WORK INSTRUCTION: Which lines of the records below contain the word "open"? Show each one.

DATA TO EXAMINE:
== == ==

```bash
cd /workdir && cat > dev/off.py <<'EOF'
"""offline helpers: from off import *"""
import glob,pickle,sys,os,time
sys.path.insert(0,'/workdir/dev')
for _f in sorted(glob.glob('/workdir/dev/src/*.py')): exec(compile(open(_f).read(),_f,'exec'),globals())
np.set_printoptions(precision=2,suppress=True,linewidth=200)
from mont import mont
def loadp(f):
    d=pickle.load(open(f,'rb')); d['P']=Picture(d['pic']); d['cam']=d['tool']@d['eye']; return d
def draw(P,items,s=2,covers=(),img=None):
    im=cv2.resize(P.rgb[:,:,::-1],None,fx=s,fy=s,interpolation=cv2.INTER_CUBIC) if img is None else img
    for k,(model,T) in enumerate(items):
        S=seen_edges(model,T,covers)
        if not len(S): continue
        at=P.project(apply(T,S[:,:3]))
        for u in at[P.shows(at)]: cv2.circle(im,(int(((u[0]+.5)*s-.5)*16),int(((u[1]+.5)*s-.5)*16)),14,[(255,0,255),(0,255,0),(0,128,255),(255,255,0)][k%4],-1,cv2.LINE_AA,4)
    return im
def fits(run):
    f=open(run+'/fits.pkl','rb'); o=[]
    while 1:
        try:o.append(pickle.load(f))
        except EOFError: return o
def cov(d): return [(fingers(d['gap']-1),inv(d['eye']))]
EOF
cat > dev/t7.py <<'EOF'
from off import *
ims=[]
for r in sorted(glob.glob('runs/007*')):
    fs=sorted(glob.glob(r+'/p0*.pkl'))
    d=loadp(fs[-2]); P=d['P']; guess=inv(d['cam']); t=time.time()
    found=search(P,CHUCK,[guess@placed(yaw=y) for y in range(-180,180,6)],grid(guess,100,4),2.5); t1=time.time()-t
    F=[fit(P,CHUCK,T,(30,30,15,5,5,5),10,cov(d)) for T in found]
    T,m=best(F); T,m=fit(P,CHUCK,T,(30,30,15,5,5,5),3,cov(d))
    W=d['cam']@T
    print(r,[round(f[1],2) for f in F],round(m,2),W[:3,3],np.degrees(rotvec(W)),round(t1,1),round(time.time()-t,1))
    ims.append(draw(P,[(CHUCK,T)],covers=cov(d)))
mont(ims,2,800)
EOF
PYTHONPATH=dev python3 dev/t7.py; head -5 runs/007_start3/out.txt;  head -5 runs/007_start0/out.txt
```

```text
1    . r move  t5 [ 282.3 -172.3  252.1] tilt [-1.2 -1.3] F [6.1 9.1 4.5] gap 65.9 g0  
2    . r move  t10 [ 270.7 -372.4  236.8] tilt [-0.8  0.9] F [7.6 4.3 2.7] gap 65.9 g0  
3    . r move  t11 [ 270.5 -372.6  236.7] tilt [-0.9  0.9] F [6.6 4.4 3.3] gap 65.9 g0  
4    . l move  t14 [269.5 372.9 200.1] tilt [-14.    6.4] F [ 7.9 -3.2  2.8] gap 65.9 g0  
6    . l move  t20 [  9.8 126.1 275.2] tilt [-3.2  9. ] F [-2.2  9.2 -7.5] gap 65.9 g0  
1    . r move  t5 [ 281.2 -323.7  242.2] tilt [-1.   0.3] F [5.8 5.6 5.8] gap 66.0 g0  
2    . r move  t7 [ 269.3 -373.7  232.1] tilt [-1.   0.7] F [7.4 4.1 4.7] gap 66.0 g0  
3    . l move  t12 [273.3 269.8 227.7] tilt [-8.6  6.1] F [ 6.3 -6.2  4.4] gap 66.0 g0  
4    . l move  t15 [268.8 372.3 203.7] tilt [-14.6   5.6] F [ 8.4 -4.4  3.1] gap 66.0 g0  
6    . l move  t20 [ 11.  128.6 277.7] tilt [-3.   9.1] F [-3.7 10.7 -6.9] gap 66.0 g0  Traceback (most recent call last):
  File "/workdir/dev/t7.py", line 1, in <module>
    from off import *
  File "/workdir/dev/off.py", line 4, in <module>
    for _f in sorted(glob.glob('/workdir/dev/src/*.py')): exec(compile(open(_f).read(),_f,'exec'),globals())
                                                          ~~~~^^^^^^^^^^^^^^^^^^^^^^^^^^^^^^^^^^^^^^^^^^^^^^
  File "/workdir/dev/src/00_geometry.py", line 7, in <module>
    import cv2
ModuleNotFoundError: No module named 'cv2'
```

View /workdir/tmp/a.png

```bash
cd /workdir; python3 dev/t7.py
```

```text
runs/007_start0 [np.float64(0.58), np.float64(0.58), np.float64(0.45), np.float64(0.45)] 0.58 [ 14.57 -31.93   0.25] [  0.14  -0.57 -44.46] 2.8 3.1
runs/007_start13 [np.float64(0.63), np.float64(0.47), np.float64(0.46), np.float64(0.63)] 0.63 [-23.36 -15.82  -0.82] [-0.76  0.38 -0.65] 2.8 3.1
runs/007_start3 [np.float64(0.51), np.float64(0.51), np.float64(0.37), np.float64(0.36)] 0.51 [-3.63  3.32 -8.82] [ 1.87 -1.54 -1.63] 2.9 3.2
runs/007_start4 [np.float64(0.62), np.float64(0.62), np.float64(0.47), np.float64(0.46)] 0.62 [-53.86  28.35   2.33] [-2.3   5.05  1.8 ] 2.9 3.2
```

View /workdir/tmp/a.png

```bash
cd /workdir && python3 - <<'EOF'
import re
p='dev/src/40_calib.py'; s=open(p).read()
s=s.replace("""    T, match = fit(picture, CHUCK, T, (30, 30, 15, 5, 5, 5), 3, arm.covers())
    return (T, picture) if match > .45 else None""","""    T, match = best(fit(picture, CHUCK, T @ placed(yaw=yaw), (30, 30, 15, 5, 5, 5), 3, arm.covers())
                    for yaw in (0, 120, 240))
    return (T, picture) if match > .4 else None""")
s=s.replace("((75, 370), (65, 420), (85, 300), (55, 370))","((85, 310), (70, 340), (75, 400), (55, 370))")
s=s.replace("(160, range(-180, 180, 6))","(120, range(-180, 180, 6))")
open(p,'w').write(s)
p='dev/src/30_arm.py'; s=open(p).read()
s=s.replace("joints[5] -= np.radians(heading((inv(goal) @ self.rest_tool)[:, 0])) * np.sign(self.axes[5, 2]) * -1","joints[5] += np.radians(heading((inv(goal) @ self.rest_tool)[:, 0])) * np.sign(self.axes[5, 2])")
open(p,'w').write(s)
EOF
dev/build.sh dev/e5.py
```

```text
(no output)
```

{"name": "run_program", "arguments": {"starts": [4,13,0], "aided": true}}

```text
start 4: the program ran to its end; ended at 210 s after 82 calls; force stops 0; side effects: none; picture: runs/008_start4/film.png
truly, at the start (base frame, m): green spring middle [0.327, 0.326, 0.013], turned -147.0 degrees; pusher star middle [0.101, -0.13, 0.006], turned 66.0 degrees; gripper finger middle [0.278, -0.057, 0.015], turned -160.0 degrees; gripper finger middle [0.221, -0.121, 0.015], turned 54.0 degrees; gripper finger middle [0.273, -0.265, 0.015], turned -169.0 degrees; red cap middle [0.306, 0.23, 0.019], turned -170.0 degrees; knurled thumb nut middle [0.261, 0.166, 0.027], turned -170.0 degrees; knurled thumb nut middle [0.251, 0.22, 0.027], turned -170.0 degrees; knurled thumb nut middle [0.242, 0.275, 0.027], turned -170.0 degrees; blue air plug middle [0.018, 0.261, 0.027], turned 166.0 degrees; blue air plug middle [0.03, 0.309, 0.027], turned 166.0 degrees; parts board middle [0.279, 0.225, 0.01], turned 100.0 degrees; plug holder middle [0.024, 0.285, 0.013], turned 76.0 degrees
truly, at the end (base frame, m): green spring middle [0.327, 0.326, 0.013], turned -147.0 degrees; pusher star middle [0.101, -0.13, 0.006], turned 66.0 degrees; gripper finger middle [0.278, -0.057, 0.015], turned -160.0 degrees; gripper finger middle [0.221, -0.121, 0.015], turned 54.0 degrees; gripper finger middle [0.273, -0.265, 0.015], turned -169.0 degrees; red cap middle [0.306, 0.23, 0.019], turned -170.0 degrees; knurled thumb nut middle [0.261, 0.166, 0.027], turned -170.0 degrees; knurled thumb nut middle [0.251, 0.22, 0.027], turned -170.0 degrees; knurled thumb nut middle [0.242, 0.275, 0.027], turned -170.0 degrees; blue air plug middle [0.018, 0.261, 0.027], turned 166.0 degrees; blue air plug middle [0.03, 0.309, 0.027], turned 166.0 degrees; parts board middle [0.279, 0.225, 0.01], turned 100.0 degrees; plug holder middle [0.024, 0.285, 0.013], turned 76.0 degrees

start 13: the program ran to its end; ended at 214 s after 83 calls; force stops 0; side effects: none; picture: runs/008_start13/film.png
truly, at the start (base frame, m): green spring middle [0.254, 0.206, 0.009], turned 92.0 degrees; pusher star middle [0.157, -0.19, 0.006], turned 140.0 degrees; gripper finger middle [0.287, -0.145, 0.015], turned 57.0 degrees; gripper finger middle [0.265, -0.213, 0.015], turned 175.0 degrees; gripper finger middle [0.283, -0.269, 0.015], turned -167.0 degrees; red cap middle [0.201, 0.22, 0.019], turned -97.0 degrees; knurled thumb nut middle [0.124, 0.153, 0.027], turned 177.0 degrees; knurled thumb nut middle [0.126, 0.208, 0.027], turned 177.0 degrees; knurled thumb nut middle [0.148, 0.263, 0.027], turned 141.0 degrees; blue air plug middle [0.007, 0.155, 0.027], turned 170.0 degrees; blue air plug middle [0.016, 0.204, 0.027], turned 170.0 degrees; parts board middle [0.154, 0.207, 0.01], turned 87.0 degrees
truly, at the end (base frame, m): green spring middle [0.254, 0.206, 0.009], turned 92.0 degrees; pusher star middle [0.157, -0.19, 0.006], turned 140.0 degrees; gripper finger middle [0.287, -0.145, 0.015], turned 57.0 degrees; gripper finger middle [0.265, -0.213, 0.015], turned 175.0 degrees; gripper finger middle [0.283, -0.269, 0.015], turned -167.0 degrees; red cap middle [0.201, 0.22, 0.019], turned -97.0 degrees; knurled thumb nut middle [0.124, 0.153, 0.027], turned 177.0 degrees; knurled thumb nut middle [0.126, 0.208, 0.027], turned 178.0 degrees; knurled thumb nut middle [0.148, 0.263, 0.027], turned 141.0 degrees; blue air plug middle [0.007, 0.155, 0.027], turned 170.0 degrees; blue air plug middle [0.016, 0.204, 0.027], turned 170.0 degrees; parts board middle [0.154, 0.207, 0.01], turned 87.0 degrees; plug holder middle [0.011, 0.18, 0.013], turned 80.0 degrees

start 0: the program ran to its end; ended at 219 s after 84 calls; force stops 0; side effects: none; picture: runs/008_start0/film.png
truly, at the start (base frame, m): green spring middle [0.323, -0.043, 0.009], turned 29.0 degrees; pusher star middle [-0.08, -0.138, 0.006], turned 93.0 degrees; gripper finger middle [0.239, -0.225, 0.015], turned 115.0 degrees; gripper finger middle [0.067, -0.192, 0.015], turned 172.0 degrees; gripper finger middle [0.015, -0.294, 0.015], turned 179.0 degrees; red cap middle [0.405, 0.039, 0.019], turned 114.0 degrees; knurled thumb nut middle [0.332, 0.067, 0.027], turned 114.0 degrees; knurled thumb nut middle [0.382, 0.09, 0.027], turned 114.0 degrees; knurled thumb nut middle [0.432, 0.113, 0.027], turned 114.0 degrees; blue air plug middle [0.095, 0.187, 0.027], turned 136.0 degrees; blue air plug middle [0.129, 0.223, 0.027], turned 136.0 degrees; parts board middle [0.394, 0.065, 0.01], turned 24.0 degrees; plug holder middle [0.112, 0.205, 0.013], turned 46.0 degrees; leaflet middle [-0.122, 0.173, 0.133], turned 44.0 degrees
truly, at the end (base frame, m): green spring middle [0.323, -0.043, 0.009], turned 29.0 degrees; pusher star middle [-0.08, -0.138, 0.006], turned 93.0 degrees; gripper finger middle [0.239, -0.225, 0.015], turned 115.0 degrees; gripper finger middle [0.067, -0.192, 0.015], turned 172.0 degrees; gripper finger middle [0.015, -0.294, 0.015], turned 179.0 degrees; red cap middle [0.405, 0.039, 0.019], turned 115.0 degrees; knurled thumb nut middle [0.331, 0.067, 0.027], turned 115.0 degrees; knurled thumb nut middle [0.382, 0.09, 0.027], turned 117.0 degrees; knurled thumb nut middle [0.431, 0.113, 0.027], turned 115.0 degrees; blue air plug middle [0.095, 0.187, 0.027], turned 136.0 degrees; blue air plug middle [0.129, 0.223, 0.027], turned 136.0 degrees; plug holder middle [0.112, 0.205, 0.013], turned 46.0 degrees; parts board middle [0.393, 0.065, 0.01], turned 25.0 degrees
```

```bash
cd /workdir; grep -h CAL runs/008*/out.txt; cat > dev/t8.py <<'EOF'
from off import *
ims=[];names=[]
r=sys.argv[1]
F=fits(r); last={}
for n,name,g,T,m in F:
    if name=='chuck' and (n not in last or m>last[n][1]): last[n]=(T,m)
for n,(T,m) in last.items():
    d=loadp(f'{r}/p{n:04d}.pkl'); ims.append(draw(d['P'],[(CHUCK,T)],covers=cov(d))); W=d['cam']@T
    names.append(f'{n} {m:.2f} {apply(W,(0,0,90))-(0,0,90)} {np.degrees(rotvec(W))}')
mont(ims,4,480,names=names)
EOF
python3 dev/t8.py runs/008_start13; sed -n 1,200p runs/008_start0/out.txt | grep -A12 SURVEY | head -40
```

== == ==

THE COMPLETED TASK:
for _f in sorted(glob.glob('/workdir/dev/src/*.py')): exec(compile(open(_f).read(),_f,'exec'),globals())
    d=pickle.load(open(f,'rb')); d['P']=Picture(d['pic']); d['cam']=d['tool']@d['eye']; return d
    f=open(run+'/fits.pkl','rb'); o=[]
    for _f in sorted(glob.glob('/workdir/dev/src/*.py')): exec(compile(open(_f).read(),_f,'exec'),globals())
p='dev/src/40_calib.py'; s=open(p).read()
open(p,'w').write(s)
p='dev/src/30_arm.py'; s=open(p).read()
open(p,'w').write(s)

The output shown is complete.